Anderzijds zijn er de sceptici die weinig tot niet geloven in de meerwaarde van persoon en/of functie. Zij wijzen op, bijvoorbeeld, de vaak al trage processen op ruimtelijk gebied en zien de toevoeging van nóg een stem als onwenselijk. Ook betwijfelt deze groep sterk of een stadsbouwmeester überhaupt wel van enige invloed kan zijn in het krachtenveld van politieke, economische en financiële machten. Een stadsbouwmeester kan in hun ogen niet meer zijn dan een ceremoniële functie die voor de bühne agendeert en kwesties ter sprake brengt. Men voorziet eigenlijk vooral een stadsbouwmeester in de rol van roeptoeter.
De waarheid ligt waarschijnlijk en uiteindelijk in het midden; in een compromis, een salonremise. In die ‘polder-status’ ligt het bijna onvermijdelijke lot van een Amsterdamse stadsbouwmeester. Haar of zijn positie, meerwaarde en agenderende kracht ontbeert simpelweg een daadwerkelijk gevoelde urgentie. Daarmee staat het natuurlijk iedereen vrij, van Kunstraad tot wethouder of gemeentelijke dienst om te pleiten voor en wensen naar een stadsbouwmeester.
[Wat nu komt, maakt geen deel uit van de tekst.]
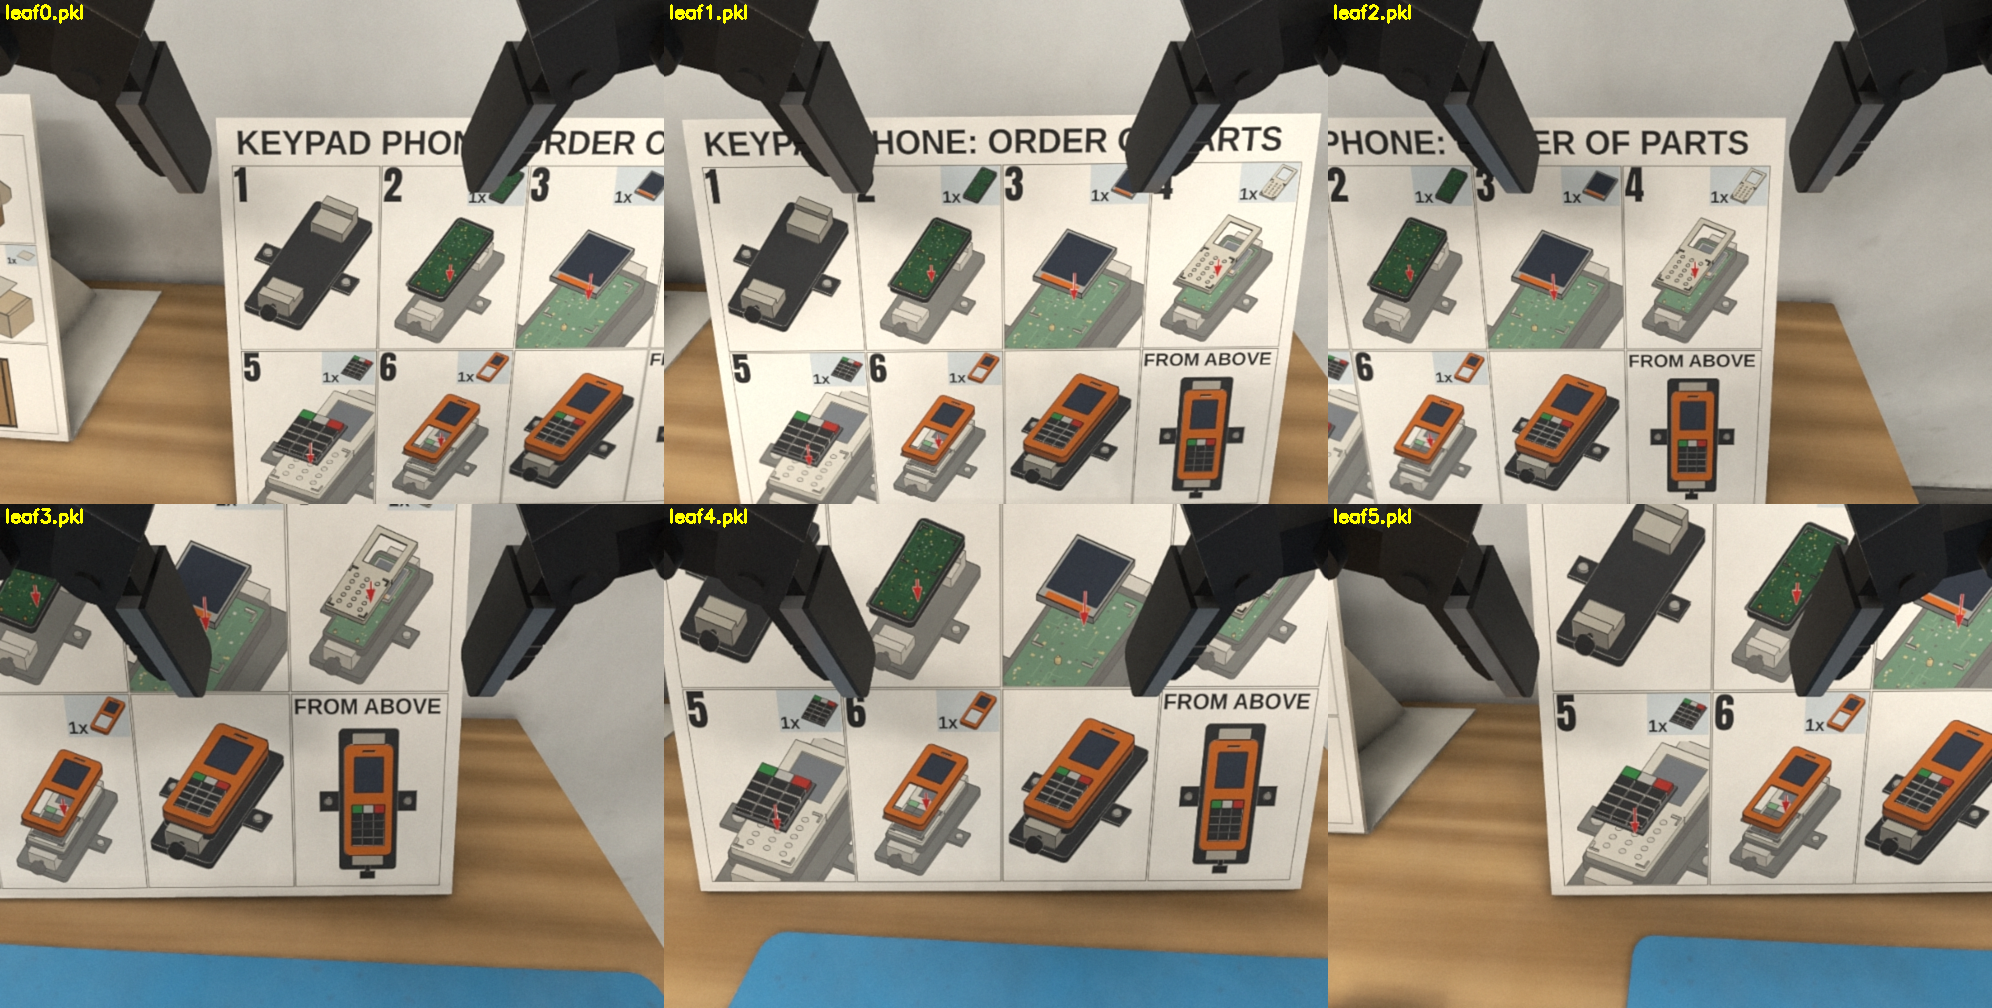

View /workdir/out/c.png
Maar in alle gevallen, zo moet gevreesd worden, zullen de benoemde, mankerende aspecten en het latente stad-als-hobby-gehalte van de functie groter zijn dan menigeen nu wil beseffen.
Urgentie
Daarmee is de kous echter niet af. Want de verwikkelingen rond de beoogde aanstelling en gemeende noodzaak van een stadsbouwmeester zouden zomaar en ongewenst de aandacht kunnen afleiden van de daadwerkelijke opgaven en de politieke verantwoordelijkheid daarop te handelen. De wens voor een stadsbouwmeester zou verward kunnen worden met de wens om iets aan urgente opgaven te willen doen. Dat is onwenselijk. Want waar het rond de stadsbouwmeester aan urgentie ontbreekt is dat zeker niet het geval bij veel stedelijke opgaven. Die zijn stuk voor stuk urgent. Het politieke bestuur en het ambtelijk apparaat zijn, voor en samen met de inwoners, de actoren waarop vertrouwd moet en kan worden: ankerpunten. Bij hen ligt de werkelijke macht en verantwoordelijkheid voor een evenwichtige en zo goed mogelijke stedelijke conditie. Kritisch gevolgd door bewoners, debatten en pers en periodiek getoetst bij verkiezingen. Vanuit die opdracht wordt liefst zo standvastig en koersvast als mogelijk (samen)gewerkt met alle partijen die actief zijn in de stad. Dáár liggen zowel focus als opgaven. En het verbeteren van die operationele taak is een onverminderde en dwingende opgave en verantwoordelijkheid. Het aanstellen van een stadsbouwmeester is dat niet.